At the genus level, the most abundant taxa observed in both florfenicol-added and non-florfenicol-added soil samples were Sphingomonas, followed by Gemmatimonadaceae. The presence of Sphingomonas in high abundance is consistent with findings from a separate study involving isolation of bacterial strains from desert sandy soil samples collected in the Gurbantunggut Desert, located in northwestern China's Xinjiang region. In that study, two isolated strains were identified as belonging to the same species within the Sphingomonas genus (Dong et al. 2022). These results align with the outcomes obtained in the current experiment.

Florfenicol can alter the structure of the microbiota and can reduce the biodiversity of the microbiota by acting as a strong stressor (Zeng et al. 2019). The evaluation of microbial diversity using the ACE index, Shannon index, and Simpson index in this study revealed that soil samples supplemented with florfenicol exhibited reduced microbial diversity compared to those without florfenicol. This observation strongly suggests that florfenicol exerts inhibitory effects on the soil microbial community.

Soil microbial communities play a vital role in driving various ecosystem functions and ecological processes and are instrumental in maintaining biogeochemical cycles (Delgado-Baquerizo et al. 2016). The structure of bacterial communities is intricately linked to the soil environment, and any alterations in the soil environment can lead to corresponding changes in the bacterial community structure (Zhang et al. 2022). Antibiotics have a profound impact on microbial communities, primarily influencing community diversity, abundance, composition, and function (Qiu et al. 2023). Extensive research has indicated that antibiotics can modulate microbial biomass and community structure by affecting microbial enzyme activity and metabolic capacity (Wang et al. 2020). Florfenicol, an amidol class broad-spectrum antibiotic, possesses a prolonged half-life and can persist in soil for extended durations, remaining biologically active (Subbiah et al. 2011). Moreover, it exhibits high solubility and resistance to degradation (Dechene et al. 2014). Consequently, the accumulation of this antibiotic poses a significant concern with potential ecological implications.

Utilizing the high-throughput sequencing research method, this study investigated the impact of varying times and concentrations of florfenicol on soil microbial structure and diversity.

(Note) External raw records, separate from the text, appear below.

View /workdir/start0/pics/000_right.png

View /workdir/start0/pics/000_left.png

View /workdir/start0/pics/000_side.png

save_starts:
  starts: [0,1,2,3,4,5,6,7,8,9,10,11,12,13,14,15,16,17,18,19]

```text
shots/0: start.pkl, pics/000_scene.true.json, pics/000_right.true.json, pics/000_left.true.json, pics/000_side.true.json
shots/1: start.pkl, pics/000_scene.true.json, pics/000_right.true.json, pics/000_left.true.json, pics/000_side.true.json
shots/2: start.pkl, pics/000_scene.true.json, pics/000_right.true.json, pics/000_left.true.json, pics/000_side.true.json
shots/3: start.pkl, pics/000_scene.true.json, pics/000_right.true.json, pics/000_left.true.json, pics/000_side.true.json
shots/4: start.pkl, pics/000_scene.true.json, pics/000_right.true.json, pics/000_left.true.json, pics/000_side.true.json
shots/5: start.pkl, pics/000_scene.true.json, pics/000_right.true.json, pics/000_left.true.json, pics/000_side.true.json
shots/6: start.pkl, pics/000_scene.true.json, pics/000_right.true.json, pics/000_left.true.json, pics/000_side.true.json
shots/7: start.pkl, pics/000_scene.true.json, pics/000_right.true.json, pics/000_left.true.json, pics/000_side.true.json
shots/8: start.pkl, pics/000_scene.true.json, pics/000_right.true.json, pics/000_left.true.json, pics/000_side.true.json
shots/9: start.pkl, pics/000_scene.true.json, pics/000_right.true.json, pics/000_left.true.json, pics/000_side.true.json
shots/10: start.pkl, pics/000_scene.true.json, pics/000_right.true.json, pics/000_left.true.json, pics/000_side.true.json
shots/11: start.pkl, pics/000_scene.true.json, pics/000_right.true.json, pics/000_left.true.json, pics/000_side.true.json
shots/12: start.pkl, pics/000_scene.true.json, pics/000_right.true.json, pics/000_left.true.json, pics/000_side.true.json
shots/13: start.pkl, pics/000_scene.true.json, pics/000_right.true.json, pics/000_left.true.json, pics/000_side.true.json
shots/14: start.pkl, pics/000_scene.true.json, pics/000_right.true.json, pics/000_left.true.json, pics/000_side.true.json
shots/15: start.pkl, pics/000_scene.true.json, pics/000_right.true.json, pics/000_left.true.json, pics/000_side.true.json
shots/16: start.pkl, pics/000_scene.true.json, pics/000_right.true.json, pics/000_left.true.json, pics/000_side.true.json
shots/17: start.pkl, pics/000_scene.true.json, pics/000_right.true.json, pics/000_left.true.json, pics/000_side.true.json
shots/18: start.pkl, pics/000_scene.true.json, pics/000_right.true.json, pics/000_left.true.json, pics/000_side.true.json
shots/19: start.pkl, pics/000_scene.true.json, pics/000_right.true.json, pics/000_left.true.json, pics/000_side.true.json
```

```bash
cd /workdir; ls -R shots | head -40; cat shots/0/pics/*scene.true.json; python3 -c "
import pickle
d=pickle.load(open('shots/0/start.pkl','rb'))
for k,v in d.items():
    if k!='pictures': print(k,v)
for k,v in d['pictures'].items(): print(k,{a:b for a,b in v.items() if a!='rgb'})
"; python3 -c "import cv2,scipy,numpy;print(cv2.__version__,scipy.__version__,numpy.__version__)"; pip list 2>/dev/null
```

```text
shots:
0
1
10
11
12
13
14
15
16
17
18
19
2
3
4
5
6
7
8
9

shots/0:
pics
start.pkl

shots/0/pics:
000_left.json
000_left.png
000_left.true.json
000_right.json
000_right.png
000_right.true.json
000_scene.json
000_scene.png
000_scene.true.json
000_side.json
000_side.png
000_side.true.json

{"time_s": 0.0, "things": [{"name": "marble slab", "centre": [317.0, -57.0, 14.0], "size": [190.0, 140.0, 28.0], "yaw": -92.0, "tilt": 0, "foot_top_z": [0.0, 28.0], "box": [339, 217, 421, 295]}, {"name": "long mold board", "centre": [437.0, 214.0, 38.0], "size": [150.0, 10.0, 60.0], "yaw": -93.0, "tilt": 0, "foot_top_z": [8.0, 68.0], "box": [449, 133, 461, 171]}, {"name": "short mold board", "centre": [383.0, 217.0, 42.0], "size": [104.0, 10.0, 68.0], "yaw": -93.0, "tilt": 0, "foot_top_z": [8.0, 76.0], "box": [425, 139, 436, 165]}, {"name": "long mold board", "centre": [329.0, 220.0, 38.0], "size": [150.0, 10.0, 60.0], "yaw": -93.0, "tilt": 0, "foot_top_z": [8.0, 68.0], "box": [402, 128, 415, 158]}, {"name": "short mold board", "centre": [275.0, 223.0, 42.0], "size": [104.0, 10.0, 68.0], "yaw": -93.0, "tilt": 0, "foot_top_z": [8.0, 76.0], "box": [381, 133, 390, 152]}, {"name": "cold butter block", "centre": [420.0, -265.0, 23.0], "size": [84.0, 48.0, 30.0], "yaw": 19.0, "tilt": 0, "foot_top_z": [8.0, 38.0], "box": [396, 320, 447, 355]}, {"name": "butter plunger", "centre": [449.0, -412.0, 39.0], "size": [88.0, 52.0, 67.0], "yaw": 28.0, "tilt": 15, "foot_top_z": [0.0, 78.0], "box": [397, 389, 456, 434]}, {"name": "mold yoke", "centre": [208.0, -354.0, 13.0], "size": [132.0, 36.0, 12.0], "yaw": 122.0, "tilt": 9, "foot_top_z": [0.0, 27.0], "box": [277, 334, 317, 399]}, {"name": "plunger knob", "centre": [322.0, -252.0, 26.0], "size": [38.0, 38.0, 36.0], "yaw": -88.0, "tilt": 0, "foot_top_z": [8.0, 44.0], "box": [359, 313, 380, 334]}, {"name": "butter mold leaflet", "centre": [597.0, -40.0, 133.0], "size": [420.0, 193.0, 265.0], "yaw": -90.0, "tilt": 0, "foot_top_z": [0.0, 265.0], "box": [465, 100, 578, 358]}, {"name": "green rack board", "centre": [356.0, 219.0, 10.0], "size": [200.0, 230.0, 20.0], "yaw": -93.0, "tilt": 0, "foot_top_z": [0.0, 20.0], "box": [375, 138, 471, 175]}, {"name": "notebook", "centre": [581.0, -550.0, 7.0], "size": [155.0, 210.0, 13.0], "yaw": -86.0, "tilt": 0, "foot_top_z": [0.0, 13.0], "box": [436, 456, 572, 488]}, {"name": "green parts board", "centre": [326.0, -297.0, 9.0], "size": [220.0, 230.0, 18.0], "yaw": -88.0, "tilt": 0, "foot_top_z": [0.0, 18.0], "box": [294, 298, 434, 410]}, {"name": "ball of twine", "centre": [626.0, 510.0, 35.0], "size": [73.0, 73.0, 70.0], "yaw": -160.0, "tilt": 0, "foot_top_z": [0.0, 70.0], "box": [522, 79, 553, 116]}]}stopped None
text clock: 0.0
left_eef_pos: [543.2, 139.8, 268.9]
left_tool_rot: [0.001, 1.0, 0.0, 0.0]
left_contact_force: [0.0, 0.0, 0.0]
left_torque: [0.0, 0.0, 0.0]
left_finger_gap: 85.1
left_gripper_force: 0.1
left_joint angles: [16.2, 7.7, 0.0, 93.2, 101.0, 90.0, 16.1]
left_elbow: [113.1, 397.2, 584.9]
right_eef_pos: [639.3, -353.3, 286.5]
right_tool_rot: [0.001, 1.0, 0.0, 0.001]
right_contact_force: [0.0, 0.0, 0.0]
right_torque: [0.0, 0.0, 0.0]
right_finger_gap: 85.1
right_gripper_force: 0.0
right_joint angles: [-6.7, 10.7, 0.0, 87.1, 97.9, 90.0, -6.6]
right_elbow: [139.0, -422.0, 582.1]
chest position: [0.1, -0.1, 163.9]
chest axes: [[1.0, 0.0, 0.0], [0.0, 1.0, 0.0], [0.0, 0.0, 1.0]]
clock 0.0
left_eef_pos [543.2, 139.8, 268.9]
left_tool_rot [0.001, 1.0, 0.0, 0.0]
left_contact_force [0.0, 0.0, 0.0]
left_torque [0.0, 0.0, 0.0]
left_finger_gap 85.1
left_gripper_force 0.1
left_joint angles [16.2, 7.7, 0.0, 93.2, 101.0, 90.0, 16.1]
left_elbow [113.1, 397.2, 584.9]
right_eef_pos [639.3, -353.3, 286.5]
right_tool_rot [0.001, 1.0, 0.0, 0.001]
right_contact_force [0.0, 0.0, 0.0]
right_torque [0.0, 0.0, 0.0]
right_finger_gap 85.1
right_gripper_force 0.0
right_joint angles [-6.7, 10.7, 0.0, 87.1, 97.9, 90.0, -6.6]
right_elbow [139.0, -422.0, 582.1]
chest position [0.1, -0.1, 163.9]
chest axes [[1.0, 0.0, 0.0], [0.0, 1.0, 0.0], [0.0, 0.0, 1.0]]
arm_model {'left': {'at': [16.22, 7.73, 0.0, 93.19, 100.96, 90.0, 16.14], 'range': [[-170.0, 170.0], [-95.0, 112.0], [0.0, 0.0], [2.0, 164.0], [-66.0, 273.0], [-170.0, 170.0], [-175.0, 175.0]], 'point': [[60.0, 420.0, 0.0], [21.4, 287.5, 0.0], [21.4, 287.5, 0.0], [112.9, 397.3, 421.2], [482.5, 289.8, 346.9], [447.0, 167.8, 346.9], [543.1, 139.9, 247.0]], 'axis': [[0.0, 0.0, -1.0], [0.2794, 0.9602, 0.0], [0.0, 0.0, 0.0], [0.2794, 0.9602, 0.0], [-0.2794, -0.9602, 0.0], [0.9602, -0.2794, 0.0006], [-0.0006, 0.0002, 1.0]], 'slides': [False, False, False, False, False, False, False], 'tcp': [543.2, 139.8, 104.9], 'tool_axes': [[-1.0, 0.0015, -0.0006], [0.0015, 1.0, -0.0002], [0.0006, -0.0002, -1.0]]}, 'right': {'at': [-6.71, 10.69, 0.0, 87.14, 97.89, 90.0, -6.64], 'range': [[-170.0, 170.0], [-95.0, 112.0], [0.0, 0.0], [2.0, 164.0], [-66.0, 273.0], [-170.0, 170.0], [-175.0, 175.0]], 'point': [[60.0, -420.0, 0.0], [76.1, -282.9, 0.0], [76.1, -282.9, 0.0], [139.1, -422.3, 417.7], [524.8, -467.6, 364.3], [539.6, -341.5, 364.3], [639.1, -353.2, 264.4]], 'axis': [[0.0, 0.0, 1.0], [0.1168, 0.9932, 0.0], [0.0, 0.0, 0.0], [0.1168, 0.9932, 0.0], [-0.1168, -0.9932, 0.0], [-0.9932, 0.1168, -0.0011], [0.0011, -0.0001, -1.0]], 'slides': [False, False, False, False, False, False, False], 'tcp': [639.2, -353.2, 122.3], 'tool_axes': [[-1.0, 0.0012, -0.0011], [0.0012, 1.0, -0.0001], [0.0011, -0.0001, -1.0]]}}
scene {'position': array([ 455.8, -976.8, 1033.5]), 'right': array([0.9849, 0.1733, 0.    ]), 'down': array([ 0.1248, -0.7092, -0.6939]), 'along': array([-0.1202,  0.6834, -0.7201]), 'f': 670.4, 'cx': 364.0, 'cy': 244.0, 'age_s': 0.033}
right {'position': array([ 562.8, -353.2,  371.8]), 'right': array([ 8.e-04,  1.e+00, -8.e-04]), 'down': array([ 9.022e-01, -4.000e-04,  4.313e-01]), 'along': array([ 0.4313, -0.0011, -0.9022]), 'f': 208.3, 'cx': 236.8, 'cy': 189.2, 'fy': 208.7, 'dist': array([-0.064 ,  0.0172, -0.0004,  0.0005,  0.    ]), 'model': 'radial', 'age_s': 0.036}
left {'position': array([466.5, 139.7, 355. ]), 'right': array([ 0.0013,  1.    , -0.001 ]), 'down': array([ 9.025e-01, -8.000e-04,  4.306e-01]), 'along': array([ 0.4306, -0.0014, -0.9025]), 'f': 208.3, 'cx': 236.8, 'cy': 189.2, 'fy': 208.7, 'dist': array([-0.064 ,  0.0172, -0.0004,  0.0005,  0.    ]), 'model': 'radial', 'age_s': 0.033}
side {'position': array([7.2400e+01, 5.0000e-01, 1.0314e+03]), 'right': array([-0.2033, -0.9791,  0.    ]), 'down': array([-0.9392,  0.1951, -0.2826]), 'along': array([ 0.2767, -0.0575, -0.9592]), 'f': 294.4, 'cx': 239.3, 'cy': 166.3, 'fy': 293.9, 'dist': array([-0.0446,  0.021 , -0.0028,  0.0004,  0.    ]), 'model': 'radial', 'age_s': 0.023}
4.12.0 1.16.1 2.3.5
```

The findings revealed that florfenicol not only altered the structure of the soil microbial community but also influenced species diversity and abundance. The inhibitory effect became more pronounced with increasing drug concentrations, with the most significant impact observed at 50 mg/kg of florfenicol. Additionally, the negative impact of florfenicol on soil microbial structure and diversity exhibited temporal variations, with the duration of florfenicol stress correlating with a greater impact. Consequently, it can be anticipated that residues of veterinary drugs in the aquaculture industry may result in persistent pollution in soil and water environments, posing long-term potential risks to human health and the entire ecosystem.

Conclusions

The results demonstrate that florfenicol significantly alter the soil microbial community structure and decrease microbial richness and diversity. Greater florfenicol concentrations exert more pronounced inhibitory effects.